You could argue my cavalier approach to this time change results from my retired state, and you would be partially correct. Few things happen at set times in my day anymore. But even when my day revolved around “getting to work” and “catching a plane,” I’ve looked at time as a voluntary measurement. I don’t need to order my life by it. For nearly 30 years I have rarely used an alarm clock to make myself get up at a certain time. They exist primarily as safety nets to make sure I don’t oversleep, and usually the mere act of setting a morning alarm will suffice to wake me just prior to the nasty thing interrupting my sleep. I mention all of this not to brag about how wonderfully I deal with time, but to explain a relationship to it which causes me to blow a few gaskets twice a year.

Each year about this time we’re subjected to some of the lamest reportage, critical thinking, and general common sense that we see all year–except for the commensurate period in late winter/early spring when it rears its foolish head and reverses its so-called logic (sometimes). I’m talking about all the nonsense you’ll read about Leaping Forward in time when we go to Daylight Saving Time, and when we Fall Back to Standard Time on the first weekend in November.
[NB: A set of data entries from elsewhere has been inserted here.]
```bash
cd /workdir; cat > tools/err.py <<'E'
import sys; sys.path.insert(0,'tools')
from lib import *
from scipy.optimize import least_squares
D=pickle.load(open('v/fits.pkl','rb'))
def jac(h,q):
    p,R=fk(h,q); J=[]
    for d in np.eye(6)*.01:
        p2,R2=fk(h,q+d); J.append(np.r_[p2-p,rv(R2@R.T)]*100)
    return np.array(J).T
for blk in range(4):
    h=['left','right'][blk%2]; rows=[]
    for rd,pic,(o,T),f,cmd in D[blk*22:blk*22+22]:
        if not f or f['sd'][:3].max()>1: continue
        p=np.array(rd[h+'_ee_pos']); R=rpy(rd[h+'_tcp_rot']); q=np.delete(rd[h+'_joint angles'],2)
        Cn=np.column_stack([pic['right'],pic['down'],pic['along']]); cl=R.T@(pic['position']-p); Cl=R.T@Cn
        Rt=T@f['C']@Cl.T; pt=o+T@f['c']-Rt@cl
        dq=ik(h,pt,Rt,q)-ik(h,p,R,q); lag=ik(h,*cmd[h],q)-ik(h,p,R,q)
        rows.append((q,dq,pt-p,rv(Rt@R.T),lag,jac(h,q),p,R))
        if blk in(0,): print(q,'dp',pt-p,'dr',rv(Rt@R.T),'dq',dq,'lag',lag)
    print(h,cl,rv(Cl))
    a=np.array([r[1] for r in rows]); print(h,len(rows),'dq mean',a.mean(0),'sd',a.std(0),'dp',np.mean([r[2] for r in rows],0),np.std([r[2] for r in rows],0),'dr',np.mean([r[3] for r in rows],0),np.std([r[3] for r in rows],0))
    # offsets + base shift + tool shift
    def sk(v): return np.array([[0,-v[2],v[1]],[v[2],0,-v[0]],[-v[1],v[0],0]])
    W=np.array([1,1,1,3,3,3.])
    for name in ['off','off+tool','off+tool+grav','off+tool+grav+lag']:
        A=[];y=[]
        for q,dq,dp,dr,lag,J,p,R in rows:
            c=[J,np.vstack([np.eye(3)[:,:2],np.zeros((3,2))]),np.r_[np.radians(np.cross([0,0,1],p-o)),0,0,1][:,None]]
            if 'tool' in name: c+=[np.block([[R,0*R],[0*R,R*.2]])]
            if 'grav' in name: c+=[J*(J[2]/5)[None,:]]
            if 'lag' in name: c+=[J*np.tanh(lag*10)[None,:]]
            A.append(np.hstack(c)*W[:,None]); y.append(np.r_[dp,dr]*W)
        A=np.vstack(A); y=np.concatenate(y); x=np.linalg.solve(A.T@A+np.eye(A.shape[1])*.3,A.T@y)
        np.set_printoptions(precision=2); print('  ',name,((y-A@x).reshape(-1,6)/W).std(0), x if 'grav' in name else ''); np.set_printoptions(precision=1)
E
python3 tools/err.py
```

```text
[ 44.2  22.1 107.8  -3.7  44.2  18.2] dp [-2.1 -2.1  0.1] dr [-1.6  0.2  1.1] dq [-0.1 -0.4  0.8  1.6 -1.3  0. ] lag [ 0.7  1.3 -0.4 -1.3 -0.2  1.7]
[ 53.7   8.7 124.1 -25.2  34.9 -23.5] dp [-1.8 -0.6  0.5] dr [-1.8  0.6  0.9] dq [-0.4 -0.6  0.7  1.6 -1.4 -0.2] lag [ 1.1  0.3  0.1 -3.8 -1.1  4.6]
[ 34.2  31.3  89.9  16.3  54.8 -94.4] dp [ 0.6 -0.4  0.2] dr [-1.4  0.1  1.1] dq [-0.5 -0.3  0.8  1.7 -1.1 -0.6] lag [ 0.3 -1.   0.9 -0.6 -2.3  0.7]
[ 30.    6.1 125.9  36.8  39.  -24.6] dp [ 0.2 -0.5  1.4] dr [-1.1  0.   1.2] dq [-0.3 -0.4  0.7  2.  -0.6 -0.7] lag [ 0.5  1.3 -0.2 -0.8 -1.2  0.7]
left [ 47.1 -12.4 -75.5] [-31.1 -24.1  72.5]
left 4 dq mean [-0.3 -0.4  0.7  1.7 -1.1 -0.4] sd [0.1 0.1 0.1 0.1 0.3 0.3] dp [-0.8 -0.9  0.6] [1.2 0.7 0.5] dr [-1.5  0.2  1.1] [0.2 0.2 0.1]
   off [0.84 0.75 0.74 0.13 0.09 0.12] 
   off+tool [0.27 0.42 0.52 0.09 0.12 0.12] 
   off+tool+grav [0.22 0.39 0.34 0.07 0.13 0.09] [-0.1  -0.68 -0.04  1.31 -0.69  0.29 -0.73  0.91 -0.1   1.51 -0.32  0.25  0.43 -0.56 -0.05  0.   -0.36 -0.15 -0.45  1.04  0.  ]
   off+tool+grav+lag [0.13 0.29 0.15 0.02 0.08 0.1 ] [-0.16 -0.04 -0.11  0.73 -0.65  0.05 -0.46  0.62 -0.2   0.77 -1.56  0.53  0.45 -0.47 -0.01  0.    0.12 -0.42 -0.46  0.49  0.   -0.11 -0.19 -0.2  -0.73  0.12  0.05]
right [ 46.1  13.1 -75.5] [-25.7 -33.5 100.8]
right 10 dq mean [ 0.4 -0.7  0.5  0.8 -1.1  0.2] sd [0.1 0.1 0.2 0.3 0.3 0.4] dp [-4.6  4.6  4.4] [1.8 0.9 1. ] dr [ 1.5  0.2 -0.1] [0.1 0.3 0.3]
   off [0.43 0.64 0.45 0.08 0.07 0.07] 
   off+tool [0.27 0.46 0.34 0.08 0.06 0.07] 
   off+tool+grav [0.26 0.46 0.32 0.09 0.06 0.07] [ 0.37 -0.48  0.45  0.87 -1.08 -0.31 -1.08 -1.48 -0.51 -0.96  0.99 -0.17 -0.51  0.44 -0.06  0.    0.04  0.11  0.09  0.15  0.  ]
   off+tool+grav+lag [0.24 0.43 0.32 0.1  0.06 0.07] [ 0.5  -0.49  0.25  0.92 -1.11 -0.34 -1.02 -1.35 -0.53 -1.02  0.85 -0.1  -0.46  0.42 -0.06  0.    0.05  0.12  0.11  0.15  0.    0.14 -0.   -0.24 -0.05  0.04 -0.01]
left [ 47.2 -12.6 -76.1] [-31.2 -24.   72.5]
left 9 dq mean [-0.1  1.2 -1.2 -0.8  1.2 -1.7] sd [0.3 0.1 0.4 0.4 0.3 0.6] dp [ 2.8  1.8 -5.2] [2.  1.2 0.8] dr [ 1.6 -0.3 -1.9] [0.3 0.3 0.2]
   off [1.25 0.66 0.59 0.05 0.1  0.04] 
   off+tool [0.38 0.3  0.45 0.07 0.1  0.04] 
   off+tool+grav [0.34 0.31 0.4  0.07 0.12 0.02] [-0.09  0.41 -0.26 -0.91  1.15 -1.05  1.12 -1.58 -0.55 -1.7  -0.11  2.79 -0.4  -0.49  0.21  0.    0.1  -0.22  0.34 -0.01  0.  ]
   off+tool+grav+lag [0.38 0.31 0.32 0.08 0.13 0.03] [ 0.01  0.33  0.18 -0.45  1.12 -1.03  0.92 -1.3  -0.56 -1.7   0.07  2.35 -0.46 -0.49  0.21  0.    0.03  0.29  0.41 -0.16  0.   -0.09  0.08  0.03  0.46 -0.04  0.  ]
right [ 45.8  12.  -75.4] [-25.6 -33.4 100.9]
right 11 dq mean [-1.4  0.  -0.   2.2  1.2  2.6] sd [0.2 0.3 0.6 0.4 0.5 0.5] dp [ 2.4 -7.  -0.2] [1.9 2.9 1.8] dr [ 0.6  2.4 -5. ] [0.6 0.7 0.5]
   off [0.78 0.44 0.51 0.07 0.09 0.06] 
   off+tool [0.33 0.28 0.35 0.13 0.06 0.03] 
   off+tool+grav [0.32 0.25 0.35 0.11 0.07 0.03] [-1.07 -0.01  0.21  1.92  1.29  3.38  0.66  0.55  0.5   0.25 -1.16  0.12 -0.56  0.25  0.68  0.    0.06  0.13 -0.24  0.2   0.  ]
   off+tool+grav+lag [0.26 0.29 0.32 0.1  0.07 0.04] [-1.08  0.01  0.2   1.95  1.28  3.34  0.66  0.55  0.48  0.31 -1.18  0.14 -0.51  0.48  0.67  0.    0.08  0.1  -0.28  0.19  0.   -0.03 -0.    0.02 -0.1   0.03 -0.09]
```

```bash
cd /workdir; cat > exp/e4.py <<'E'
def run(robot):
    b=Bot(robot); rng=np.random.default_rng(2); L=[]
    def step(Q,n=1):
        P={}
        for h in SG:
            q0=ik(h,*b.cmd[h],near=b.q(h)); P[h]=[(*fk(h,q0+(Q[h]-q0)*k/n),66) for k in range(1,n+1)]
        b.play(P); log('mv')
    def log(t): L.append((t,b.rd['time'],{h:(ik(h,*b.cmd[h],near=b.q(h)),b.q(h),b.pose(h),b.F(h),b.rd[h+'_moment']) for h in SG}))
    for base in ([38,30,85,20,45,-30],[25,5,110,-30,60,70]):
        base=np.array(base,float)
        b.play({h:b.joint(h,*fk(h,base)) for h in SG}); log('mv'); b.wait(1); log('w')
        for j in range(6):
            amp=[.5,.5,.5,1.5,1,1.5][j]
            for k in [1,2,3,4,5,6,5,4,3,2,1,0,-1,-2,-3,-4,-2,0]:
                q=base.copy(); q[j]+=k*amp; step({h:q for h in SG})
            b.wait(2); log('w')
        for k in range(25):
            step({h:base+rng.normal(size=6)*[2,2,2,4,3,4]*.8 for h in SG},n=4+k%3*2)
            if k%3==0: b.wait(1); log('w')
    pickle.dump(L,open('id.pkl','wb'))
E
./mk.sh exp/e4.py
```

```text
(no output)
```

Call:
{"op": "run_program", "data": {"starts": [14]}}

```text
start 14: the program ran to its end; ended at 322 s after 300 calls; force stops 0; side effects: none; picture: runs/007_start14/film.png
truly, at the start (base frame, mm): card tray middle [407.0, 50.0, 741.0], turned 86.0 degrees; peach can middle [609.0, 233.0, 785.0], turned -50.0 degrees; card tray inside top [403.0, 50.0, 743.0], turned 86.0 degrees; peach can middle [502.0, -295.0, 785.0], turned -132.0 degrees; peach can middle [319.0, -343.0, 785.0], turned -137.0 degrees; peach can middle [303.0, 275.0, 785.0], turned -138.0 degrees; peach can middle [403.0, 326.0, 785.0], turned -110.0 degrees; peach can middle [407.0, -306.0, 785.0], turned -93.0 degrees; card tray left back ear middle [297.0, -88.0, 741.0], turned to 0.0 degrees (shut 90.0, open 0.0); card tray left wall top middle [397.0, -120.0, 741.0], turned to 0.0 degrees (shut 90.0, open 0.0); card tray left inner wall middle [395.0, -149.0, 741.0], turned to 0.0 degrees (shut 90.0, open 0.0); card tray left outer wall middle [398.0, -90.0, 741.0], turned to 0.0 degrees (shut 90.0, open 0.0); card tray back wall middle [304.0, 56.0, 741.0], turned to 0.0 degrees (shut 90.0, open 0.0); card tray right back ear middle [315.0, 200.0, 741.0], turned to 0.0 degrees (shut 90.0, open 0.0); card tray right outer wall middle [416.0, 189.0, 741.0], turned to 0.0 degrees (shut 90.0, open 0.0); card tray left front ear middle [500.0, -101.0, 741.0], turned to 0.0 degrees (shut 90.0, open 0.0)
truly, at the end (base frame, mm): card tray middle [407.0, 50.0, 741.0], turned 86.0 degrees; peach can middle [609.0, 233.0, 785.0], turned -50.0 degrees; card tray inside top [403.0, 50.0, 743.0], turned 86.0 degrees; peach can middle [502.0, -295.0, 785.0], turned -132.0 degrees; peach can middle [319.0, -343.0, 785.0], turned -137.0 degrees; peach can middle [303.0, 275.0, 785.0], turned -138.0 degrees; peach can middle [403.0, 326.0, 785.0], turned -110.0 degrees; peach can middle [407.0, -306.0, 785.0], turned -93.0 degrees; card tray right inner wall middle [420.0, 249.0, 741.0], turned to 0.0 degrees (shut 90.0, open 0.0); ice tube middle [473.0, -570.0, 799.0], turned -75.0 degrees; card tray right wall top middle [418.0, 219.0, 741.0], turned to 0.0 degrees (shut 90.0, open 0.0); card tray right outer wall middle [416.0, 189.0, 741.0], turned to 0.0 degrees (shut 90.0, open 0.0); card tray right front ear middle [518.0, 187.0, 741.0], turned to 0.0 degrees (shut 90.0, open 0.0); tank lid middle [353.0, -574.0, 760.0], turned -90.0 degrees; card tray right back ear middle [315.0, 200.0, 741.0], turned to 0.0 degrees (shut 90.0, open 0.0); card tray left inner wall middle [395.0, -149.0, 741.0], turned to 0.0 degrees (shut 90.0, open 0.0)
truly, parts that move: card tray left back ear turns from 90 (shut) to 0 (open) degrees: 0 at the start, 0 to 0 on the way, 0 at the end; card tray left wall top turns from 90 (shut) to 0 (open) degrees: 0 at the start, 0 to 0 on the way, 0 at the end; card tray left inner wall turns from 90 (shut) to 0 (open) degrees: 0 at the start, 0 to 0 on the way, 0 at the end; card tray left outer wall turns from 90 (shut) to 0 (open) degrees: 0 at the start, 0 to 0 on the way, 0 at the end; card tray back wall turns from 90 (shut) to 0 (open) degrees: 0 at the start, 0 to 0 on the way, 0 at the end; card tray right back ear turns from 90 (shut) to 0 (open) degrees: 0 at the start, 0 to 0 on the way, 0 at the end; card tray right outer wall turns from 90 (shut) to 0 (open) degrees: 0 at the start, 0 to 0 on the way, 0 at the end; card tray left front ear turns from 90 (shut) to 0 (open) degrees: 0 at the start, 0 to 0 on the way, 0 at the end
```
“Fall” — manipulated photograph. October 2024.

I’m not talking about the ill effects many people report from the shift in timekeeping. These effects align with everything we know about a body’s rhythms and the general circadian rhythms of most creatures on this planet. One shouldn’t wonder that attempting to stick to a personal schedule which has been artificially shifted an hour would have an impact on the person attempting it. No, what I’m talking about are all the inane things said about Time when earnest people lose their literary way. Here’s an example written by a presumably respected reporter for the New York Times on November 2, 2024, in a morning newsletter I received:

I know, it’s just one hour. How one spends it or doesn’t is hardly determinative of whether they’re making the most of their time on earth. But the scarcity of daylight this time of year does make every hour feel that much more valuable.

from the New York Times Morning Brief — author’s name omitted for decency’s sake

Making the most of your time means you’re looking at Time as a Real Thing, something which can be rationed like oats or good whisky or the chocolates in a one-pound sampler. You’re looking into the future and saying, in essence, “this hour coming up is a gift and I have to be sure to spend it wisely.” Okay, let’s just set aside the easily demonstrable fact that none of us lives in the future. “Now” is now, it’s always now, and focusing on the future remains an efficient method for not living mindfully in the present. Regardless, most of do make plans. We’ll give Ms. Kirsch a pass on this one. We’ll also let her unpack with her therapist this need to do something with that extra hour. Perhaps her parents raised her to “make something of herself”? I’ve succumbed to this state of mind many a time, but I’ve found great satisfaction in being what I am.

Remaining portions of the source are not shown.